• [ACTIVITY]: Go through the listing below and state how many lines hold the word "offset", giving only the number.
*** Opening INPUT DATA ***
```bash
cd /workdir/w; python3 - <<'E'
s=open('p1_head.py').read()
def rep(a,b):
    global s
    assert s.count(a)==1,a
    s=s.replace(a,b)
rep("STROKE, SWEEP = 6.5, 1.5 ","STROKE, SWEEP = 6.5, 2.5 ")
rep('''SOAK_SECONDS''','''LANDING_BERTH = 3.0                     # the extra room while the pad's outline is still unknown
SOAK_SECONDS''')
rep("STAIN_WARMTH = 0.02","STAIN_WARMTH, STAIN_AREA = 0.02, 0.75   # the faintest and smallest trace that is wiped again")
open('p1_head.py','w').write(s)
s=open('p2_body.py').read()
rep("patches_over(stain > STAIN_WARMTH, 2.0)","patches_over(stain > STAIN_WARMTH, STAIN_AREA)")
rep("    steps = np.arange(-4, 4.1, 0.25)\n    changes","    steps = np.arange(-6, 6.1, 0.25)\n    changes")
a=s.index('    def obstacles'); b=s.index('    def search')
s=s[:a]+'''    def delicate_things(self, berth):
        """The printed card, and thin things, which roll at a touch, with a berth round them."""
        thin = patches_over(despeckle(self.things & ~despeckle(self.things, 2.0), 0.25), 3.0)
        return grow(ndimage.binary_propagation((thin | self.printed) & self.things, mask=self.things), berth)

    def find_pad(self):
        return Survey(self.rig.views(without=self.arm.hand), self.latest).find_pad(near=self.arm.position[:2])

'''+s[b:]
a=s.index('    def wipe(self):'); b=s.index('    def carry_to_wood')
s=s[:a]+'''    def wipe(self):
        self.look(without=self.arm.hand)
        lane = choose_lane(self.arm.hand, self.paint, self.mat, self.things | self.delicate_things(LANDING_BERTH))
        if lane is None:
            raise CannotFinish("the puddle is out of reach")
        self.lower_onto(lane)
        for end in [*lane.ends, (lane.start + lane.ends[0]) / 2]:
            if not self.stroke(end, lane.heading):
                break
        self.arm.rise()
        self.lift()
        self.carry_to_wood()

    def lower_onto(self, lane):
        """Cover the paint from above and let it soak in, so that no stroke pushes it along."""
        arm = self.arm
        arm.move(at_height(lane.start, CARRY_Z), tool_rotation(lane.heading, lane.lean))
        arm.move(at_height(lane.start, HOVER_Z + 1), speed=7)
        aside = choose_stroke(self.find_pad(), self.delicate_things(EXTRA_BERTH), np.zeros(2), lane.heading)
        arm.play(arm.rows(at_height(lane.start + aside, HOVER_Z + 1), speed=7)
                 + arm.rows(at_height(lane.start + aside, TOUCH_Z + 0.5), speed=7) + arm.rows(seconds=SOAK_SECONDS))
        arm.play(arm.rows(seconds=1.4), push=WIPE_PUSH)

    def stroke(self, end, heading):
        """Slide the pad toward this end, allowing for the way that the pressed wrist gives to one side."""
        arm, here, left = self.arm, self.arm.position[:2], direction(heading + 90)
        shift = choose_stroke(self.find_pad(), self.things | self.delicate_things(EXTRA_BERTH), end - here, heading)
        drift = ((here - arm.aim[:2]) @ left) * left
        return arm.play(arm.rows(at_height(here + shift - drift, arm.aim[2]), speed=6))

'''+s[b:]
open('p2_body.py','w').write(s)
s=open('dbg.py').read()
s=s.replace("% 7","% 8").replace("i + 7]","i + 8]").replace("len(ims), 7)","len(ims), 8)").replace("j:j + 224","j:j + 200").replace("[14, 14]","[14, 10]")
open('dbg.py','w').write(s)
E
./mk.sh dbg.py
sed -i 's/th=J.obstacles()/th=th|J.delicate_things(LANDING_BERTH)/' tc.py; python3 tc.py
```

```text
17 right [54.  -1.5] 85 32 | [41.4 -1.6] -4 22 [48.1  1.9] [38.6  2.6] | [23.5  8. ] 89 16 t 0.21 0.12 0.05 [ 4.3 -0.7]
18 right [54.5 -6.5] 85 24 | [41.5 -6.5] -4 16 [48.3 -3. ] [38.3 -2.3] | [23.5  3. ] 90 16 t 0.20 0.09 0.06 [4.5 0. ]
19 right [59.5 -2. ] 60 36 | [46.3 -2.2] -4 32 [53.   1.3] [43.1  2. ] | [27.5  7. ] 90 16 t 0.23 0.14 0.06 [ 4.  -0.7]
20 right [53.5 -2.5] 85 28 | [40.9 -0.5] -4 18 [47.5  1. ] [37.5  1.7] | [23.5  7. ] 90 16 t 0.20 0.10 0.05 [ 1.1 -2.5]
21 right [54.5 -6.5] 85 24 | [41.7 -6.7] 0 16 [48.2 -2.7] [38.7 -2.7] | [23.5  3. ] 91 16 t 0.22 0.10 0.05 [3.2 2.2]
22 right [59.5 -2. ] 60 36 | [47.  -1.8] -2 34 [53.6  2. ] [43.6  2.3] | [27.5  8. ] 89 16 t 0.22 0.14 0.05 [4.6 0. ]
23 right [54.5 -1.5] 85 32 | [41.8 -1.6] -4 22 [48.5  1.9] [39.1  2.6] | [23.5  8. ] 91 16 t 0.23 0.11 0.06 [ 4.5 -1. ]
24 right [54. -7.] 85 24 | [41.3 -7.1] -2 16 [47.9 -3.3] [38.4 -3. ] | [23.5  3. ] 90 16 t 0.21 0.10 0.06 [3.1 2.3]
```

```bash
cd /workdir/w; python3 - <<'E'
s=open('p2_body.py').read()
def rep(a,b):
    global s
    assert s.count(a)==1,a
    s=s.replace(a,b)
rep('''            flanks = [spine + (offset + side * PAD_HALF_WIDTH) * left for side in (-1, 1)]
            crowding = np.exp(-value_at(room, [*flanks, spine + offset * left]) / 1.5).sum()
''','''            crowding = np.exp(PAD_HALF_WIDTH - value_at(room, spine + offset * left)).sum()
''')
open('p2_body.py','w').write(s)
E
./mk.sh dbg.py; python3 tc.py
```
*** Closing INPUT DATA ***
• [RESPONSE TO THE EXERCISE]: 3